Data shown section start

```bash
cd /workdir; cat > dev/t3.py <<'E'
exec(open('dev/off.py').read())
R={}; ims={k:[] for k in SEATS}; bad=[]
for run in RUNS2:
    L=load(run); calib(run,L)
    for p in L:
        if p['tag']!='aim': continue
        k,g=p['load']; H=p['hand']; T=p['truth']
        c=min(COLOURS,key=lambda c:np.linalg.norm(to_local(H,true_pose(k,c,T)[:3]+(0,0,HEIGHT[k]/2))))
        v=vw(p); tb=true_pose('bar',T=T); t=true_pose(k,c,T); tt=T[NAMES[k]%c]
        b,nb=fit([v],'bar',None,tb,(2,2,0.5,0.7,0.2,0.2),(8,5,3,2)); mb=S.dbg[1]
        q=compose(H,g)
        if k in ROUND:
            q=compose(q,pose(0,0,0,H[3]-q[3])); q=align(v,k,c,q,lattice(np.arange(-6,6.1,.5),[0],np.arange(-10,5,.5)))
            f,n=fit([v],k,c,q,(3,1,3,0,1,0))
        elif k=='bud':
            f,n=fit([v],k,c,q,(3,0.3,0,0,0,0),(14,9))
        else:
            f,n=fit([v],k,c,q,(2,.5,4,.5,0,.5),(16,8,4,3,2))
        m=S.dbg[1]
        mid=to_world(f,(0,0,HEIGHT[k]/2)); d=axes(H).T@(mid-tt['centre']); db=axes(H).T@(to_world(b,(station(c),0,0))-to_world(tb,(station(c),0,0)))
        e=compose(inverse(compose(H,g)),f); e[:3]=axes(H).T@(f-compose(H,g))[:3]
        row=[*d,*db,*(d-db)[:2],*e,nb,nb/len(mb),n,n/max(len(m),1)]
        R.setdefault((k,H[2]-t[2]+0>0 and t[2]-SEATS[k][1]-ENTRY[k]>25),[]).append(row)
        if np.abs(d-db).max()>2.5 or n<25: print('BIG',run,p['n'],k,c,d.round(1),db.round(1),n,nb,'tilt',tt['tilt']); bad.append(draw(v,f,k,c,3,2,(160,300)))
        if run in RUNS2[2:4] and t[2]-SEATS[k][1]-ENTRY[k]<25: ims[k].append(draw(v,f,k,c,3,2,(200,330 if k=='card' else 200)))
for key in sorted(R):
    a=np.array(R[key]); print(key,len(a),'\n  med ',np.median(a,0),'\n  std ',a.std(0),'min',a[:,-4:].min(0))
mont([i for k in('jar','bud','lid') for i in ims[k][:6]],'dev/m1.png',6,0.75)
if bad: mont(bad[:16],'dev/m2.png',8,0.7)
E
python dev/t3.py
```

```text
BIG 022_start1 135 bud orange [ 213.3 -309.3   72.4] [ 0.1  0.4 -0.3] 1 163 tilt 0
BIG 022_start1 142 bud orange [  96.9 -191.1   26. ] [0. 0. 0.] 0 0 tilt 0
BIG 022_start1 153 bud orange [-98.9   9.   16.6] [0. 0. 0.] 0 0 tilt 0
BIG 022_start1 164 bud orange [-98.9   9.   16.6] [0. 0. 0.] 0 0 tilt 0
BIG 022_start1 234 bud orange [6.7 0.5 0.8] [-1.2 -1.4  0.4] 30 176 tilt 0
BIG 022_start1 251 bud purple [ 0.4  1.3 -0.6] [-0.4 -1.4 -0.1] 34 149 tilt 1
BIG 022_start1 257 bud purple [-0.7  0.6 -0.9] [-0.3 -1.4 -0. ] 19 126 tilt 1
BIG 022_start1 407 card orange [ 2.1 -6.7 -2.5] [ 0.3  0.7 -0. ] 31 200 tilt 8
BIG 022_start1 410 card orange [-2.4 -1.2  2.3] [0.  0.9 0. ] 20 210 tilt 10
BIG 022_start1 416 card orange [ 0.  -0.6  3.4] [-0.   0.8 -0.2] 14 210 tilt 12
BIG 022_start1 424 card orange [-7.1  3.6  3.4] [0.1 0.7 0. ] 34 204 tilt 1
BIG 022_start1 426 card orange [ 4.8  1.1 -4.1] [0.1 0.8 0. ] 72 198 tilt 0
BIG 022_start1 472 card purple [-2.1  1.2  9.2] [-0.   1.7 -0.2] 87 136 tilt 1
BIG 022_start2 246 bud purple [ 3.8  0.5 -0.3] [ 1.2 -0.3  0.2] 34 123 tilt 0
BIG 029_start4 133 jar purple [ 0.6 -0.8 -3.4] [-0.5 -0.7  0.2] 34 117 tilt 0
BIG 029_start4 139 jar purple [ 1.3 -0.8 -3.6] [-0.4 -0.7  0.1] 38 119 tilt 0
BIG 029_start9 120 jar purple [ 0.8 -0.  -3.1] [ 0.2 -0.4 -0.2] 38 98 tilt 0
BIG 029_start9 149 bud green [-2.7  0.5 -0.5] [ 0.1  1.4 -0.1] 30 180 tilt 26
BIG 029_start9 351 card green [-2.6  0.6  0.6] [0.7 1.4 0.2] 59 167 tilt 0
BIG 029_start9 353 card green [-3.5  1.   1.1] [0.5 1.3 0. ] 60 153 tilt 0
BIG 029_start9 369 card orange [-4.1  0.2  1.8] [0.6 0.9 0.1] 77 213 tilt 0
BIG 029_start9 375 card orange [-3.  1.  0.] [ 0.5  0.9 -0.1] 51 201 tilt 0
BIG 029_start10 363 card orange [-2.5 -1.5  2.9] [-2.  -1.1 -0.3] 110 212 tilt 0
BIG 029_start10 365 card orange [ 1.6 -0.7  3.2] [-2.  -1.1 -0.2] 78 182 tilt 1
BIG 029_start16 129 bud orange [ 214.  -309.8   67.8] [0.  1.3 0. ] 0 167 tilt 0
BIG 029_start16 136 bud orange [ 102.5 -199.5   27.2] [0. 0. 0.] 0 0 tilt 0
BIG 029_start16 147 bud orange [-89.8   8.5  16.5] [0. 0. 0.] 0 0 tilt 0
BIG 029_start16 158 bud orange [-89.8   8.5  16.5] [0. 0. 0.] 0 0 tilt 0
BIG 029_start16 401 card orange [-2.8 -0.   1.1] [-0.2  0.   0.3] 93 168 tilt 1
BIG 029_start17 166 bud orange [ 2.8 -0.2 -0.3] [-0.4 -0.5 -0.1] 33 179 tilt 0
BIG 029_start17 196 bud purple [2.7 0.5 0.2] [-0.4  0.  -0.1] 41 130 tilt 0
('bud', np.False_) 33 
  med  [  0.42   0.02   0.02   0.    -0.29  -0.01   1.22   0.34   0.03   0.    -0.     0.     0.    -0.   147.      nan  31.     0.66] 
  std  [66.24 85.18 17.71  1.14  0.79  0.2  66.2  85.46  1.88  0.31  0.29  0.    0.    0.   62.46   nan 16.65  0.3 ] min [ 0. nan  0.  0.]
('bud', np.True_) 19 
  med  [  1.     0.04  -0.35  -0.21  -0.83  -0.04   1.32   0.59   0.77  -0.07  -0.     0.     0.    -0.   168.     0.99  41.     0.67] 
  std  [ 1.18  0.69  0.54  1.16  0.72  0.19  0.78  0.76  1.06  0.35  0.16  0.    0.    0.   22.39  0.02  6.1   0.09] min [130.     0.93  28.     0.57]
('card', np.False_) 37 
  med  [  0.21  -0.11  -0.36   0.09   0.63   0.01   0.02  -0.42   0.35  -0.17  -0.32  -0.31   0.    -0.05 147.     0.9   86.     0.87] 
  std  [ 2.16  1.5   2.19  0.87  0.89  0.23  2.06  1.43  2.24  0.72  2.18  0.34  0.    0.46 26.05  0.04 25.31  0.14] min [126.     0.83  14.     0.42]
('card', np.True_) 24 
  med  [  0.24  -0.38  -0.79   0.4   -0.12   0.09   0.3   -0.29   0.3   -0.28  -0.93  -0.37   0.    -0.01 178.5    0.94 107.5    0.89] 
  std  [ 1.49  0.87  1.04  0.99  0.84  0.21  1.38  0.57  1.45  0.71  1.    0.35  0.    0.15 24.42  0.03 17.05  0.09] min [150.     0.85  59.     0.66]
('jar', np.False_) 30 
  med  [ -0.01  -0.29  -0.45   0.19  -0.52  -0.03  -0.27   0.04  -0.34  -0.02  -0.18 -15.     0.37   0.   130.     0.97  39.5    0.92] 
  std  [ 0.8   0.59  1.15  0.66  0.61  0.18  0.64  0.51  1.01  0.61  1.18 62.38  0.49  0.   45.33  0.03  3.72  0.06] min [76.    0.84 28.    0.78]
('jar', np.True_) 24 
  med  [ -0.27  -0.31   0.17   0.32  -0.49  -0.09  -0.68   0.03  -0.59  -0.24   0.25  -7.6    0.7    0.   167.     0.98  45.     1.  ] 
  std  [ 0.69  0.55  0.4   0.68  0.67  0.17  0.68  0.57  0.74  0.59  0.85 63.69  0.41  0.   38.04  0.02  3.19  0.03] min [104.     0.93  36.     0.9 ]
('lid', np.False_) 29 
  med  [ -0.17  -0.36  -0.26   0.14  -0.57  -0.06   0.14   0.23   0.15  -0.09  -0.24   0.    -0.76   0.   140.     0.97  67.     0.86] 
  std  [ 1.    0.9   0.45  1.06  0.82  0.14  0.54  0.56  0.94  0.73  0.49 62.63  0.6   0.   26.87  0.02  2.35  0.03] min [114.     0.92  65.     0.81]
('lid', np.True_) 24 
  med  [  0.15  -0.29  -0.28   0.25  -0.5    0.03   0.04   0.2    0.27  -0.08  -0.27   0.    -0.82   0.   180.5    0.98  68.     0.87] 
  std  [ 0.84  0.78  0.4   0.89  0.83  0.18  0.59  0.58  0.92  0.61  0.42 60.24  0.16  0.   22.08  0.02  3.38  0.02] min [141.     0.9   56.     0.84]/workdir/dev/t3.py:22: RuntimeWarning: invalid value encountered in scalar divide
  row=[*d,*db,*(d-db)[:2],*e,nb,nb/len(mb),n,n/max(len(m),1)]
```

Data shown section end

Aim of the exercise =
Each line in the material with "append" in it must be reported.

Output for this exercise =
        R.setdefault((k,H[2]-t[2]+0>0 and t[2]-SEATS[k][1]-ENTRY[k]>25),[]).append(row)
        if np.abs(d-db).max()>2.5 or n<25: print('BIG',run,p['n'],k,c,d.round(1),db.round(1),n,nb,'tilt',tt['tilt']); bad.append(draw(v,f,k,c,3,2,(160,300)))
        if run in RUNS2[2:4] and t[2]-SEATS[k][1]-ENTRY[k]<25: ims[k].append(draw(v,f,k,c,3,2,(200,330 if k=='card' else 200)))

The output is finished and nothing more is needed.